Toward Harmonized Standards for Measuring Life Cycle Carbon Emissions in the Built Environment

The built environment of large cities, known as civil infrastructure, represents the height of human achievement; however, it also embodies one of our most persistent environmental burdens with nearly four-fifths of the world’s carbon emissions trace back, directly or indirectly, to what we build and how we maintain it. As urban populations continue to grow and new developments multiply, these emissions rise in parallel. Still, there is no realistic way to step back from construction entirely; our economies and our daily lives depend on these systems. The real question is whether we can learn to build responsibly by measuring carbon emissions with consistency and accuracy across every stage of an infrastructure’s life, i.e., from material extraction to its demolition and potential reuse decades later. Over the last thirty years, the Life Cycle Assessment (LCA) framework has served as the main lens through which researchers and practitioners alike have tried to quantify these environmental impacts. The principles laid out in ISO 14040 and ISO 14044 were meant to bring order and clarity, and to some extent, they did. Yet when applied to the complex reality of civil infrastructure, the framework has shown its limits. Users often differ on where a system’s boundaries begin and end, how to define functional units, or how to distribute emissions among interlinked processes. Even the quality and type of data used can vary so widely that two studies of the same infrastructure may not be comparable at all which makes it difficult for engineers, policymakers, and designers to know whether an innovation truly reduces carbon emissions or merely shifts them elsewhere.

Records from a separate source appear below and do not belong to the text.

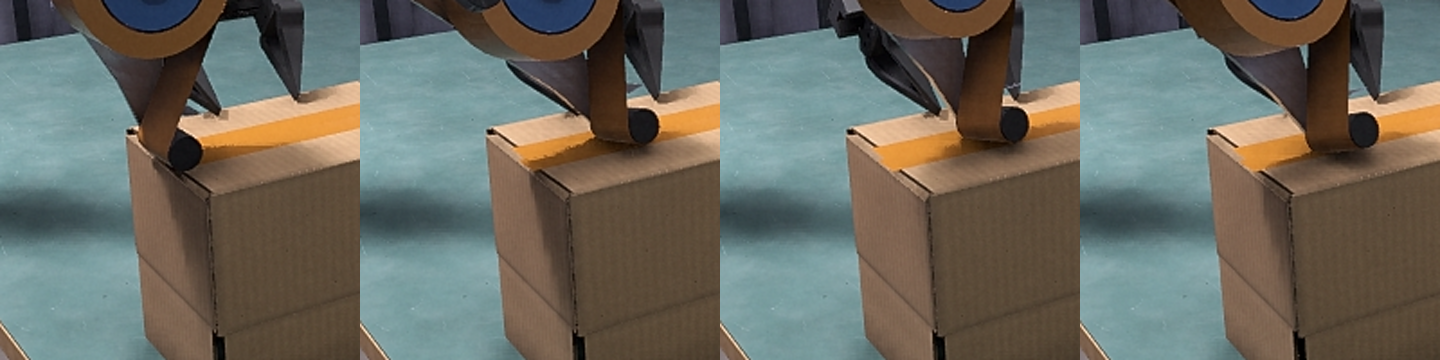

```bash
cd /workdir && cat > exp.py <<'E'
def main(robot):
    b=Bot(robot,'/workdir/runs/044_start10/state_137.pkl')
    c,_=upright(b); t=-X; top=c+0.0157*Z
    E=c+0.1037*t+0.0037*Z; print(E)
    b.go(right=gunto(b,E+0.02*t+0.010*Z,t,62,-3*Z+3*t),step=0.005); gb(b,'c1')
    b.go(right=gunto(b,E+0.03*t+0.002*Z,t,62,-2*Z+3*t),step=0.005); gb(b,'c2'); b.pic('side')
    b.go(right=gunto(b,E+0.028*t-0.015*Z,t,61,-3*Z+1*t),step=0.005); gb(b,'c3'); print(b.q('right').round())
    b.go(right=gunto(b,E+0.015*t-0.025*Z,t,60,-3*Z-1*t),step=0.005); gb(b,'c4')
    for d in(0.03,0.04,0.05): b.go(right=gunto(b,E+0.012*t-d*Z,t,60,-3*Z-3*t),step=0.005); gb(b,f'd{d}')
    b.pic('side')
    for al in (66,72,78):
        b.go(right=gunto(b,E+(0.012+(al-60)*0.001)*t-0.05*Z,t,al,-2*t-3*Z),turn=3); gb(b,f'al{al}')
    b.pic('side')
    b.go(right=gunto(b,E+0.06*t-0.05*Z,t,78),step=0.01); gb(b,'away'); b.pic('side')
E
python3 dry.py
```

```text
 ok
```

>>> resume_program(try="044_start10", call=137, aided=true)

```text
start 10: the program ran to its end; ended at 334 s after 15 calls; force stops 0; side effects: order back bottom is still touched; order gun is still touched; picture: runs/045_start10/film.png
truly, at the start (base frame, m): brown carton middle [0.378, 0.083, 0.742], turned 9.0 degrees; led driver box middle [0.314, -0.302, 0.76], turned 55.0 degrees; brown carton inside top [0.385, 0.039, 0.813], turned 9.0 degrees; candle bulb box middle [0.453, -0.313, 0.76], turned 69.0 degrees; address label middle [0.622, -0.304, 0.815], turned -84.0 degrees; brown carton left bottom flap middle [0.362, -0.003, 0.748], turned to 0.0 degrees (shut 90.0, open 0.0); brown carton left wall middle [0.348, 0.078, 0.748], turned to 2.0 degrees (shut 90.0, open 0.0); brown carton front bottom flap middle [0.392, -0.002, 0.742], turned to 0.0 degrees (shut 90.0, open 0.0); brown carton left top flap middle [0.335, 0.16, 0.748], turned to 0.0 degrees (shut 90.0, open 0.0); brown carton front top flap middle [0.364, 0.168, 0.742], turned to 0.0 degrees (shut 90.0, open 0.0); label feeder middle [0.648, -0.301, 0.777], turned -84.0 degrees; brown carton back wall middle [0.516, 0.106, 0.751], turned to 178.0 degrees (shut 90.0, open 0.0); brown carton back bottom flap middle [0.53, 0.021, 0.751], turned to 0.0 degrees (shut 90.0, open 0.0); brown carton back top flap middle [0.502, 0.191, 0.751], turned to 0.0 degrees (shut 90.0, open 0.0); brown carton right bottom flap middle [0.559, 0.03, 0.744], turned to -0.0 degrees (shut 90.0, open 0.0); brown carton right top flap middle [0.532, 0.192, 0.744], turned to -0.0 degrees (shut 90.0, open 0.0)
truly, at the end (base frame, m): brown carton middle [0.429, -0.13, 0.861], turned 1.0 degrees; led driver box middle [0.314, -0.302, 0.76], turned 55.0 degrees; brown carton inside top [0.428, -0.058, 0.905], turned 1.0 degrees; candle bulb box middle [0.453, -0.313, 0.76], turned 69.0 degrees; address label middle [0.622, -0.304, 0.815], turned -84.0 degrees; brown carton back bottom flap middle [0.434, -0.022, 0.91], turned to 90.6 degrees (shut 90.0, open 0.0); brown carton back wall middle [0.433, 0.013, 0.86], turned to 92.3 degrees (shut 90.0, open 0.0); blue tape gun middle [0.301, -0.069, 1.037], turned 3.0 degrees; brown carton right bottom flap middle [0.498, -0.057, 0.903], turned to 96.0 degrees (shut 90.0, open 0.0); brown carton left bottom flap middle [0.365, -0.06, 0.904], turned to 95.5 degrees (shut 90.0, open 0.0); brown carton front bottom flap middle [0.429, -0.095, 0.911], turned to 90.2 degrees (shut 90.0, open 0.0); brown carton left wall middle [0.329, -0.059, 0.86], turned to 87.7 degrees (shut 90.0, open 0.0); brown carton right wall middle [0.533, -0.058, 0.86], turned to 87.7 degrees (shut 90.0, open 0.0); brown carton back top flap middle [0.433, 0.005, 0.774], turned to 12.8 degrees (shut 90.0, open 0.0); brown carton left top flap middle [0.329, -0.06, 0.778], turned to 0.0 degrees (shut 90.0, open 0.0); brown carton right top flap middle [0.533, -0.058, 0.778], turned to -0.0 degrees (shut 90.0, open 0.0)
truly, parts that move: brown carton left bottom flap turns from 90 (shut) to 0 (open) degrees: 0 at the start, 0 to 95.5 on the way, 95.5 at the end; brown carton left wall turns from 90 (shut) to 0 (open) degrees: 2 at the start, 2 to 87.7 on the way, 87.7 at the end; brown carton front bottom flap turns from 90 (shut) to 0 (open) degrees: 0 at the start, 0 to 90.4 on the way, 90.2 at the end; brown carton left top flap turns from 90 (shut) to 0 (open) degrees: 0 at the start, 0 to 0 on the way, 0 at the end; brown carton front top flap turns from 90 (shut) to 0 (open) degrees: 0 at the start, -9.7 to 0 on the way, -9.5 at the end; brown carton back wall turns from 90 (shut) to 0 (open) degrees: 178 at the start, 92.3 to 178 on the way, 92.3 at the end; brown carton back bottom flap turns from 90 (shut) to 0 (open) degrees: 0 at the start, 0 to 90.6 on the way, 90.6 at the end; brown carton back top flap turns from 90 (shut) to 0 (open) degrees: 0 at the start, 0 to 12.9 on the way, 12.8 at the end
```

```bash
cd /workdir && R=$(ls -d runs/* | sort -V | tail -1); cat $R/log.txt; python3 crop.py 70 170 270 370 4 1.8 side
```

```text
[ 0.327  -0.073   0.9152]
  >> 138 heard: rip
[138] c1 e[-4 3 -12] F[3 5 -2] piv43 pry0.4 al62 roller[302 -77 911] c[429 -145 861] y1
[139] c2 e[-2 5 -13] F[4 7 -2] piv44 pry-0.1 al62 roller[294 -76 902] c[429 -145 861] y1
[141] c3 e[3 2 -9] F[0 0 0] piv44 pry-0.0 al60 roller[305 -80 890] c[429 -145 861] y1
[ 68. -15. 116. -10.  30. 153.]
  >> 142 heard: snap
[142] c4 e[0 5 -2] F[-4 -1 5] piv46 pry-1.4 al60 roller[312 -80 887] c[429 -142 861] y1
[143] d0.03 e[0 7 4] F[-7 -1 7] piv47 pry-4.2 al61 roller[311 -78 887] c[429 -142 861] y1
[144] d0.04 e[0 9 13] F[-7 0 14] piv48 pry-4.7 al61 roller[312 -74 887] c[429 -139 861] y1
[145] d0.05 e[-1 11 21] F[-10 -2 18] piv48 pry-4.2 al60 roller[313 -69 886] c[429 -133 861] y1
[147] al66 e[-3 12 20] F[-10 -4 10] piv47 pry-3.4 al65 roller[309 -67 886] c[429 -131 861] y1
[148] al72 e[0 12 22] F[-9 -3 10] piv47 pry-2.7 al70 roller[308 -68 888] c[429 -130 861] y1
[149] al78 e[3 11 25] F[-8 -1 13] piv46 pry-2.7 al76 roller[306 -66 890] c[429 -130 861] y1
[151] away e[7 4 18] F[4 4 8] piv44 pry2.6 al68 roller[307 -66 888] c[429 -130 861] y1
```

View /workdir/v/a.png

In response, a series of refined methods—collectively known as Life Cycle Carbon Emission Assessments (LCCO₂A)—have emerged. The best known include PAS 2050, ISO 14067, the GHG Protocol, the Environmental Product Declaration (EPD) framework, and the Product Environmental Footprint (PEF) method. Each sought to close specific gaps in earlier models, introducing clearer guidance or stricter accounting procedures. However, as so often happens in standardization, variety has created confusion. Some frameworks focus narrowly on partial “cradle-to-gate” assessments, while others insist on complete “cradle-to-cradle” evaluations. Their treatment of biogenic carbon storage, recycling, and end-of-life scenarios also diverges, sometimes dramatically. What was meant to bring harmony has, in many ways, caused fragmentation and applying different standards to the same building can produce results that differ by more than 20% enough to sway major policy or investment decisions. For a discipline built on precision, such variability raises an uncomfortable truth: even as our tools grow more sophisticated, our measurements of carbon in the built environment or civil infrastructure remain, at their core, uncertain. To this end, in a new research paper published in Journal of Building Engineering led by Professor Chun-Qing Li (pictured below) from the Australian Research Council’s Industrial Transformation Training Centre for Whole Life Design of  Carbon Neutral Infrastructure (DfCO2: www.dfco2.org.au), the research team developed two comparative analytical models applying PAS 2050, ISO 14067, EPD, and PEF standards to reinforced-concrete and mass-timber buildings under controlled conditions. These models quantify how variations in boundary definitions, biogenic-carbon accounting, and end-of-life assumptions propagate through life-cycle carbon results.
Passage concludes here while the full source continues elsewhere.